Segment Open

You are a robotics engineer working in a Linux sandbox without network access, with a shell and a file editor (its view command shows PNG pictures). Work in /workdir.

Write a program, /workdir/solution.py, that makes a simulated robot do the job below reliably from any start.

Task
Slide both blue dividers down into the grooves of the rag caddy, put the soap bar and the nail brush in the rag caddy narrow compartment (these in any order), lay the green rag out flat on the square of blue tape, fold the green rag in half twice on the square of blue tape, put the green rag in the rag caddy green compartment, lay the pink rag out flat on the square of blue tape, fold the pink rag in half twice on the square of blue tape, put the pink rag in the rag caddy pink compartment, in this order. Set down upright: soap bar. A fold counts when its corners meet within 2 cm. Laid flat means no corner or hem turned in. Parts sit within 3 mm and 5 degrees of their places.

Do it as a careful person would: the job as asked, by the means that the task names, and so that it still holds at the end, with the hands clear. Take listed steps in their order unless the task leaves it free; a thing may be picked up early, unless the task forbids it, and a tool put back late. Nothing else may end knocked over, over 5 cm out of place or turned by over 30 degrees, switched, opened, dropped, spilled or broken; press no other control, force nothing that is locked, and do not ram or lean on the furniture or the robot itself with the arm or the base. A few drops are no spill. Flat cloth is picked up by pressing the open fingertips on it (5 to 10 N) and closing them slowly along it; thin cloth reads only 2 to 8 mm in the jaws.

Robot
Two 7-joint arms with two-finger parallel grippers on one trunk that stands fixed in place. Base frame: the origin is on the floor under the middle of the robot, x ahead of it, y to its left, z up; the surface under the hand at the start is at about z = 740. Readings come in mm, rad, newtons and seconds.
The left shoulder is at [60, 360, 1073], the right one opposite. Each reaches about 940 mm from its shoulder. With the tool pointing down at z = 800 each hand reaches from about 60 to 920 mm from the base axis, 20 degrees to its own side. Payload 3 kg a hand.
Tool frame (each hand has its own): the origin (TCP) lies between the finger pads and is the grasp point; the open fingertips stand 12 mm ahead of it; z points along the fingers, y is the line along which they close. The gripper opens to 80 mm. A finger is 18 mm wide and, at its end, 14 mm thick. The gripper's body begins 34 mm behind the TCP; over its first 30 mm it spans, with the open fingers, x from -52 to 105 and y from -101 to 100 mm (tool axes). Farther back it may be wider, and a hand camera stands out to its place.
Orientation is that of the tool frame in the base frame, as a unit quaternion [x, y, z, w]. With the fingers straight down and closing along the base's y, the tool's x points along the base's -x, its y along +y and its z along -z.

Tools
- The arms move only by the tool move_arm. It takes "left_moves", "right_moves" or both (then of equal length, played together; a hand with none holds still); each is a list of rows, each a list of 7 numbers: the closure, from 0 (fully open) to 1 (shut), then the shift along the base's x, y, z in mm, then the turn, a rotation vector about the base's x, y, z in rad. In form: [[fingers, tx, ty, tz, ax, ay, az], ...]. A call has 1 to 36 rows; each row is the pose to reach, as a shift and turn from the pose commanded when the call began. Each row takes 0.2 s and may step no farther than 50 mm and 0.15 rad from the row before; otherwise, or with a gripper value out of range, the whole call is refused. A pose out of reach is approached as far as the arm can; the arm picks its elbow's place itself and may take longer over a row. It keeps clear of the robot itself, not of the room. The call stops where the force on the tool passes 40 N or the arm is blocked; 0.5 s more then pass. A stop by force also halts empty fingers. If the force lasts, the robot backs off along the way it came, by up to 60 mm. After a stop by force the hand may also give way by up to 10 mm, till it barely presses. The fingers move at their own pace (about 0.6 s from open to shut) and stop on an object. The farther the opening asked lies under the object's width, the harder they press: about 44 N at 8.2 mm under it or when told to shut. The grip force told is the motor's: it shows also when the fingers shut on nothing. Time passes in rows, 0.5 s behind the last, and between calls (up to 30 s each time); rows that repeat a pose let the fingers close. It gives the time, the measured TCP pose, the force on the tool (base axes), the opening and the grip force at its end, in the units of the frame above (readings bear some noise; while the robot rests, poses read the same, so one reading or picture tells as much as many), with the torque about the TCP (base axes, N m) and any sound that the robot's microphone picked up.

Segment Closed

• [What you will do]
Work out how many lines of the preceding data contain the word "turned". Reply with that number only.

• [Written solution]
2